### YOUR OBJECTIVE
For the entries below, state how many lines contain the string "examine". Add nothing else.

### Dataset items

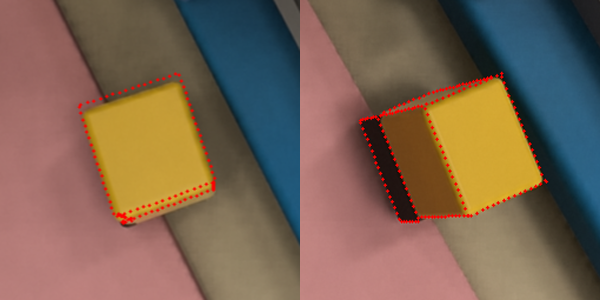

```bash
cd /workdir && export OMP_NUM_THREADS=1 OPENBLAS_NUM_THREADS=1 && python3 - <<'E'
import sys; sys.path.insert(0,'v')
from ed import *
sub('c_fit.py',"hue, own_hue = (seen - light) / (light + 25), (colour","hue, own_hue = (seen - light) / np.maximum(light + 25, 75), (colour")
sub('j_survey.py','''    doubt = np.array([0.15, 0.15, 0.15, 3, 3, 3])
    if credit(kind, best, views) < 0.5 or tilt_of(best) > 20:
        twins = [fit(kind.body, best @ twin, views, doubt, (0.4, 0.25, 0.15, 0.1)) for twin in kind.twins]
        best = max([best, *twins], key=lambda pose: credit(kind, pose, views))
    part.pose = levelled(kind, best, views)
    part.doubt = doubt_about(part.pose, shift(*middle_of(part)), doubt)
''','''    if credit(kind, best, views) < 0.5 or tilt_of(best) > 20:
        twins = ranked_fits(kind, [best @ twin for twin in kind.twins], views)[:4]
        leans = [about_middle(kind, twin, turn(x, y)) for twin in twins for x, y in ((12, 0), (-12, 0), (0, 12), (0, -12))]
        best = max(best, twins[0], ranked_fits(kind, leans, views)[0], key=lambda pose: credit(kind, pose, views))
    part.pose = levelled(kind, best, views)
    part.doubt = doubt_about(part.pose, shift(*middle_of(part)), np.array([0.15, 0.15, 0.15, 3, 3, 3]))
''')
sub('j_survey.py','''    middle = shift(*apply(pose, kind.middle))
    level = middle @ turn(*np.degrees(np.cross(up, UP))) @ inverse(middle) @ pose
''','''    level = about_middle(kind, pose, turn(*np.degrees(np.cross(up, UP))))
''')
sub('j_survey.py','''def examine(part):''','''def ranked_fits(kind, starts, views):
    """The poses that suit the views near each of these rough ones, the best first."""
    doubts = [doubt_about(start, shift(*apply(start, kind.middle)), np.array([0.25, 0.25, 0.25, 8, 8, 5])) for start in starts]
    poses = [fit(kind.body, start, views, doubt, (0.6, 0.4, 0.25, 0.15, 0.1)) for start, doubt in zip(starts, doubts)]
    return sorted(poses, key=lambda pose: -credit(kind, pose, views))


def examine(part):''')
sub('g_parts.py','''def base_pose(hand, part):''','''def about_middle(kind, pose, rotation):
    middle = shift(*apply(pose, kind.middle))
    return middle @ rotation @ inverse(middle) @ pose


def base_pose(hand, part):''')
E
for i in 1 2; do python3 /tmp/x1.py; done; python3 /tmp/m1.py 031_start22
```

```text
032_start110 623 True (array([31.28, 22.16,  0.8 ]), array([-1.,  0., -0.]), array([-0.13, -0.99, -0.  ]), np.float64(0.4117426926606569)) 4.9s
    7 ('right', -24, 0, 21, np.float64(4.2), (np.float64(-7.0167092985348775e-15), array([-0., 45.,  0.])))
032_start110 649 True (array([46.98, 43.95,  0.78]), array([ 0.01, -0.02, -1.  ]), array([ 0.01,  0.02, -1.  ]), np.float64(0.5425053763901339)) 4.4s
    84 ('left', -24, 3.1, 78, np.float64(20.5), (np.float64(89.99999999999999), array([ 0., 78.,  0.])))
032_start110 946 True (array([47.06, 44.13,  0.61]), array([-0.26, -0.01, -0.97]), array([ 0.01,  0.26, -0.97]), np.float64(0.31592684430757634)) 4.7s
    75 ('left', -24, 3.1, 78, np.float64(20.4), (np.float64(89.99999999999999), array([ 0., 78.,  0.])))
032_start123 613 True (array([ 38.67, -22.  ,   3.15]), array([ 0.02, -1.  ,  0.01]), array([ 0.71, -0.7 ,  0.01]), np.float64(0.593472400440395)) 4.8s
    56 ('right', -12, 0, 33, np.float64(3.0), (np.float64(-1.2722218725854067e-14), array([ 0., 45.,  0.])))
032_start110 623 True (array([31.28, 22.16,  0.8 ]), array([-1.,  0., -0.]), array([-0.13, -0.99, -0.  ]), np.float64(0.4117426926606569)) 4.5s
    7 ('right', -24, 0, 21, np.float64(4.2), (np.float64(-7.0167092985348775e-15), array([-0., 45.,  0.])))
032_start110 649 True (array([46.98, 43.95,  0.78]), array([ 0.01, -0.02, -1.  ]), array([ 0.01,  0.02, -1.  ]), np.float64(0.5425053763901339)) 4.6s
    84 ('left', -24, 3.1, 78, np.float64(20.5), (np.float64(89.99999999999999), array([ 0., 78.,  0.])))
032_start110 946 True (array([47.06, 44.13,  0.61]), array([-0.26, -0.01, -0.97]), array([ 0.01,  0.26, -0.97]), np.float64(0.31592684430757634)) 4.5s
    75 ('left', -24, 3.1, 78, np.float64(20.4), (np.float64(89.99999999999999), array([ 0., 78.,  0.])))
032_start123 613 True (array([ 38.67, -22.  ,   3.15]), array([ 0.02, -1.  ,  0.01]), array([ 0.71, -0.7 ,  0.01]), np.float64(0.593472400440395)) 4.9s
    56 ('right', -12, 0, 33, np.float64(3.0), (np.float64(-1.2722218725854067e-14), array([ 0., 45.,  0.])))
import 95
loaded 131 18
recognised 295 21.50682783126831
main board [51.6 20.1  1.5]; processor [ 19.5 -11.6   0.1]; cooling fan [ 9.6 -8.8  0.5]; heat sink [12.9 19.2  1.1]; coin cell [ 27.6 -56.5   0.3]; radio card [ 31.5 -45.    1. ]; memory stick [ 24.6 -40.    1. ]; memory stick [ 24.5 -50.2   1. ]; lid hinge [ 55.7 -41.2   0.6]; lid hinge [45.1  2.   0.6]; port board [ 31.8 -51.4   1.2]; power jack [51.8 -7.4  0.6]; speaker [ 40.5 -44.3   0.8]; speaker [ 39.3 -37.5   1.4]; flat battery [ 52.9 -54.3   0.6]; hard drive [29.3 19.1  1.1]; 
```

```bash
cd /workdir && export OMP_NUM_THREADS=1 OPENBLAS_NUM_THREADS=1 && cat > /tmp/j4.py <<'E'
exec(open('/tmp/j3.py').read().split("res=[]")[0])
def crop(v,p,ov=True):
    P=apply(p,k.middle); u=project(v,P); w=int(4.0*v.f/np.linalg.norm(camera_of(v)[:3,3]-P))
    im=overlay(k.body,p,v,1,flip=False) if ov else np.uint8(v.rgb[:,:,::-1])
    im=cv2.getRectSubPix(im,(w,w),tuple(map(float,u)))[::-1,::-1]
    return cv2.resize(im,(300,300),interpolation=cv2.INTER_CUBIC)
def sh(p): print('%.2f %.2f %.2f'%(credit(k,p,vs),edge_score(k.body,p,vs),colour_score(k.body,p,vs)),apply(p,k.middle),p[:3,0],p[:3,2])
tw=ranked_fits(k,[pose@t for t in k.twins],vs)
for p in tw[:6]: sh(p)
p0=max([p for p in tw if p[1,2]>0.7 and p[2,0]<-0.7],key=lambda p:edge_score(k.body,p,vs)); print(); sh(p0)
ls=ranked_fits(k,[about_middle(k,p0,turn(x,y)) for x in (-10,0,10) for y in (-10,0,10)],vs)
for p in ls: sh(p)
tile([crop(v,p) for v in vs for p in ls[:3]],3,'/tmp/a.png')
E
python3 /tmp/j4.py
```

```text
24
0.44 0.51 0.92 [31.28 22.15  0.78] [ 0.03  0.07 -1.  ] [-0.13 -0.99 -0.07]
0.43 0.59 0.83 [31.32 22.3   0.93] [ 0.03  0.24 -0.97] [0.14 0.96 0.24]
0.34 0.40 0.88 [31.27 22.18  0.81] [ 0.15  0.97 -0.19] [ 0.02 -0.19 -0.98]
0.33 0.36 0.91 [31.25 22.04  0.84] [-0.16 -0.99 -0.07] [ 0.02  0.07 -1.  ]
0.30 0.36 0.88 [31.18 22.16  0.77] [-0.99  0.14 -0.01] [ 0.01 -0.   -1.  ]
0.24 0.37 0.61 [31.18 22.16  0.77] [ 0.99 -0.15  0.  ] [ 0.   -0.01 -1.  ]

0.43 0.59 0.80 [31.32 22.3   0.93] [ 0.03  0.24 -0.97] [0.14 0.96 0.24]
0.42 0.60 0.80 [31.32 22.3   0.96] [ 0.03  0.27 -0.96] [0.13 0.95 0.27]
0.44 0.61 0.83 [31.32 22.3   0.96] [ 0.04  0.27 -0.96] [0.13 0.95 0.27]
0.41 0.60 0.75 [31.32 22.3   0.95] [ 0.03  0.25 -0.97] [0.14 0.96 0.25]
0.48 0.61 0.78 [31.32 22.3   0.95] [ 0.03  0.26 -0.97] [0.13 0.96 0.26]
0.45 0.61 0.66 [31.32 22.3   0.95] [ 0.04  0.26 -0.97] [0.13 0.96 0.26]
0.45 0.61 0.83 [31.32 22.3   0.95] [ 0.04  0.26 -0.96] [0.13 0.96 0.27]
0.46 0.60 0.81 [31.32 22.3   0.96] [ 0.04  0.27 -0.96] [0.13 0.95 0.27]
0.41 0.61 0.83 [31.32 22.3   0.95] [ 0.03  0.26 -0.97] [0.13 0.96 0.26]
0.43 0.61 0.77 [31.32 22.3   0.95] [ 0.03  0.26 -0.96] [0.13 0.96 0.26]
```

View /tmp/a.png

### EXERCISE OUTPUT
2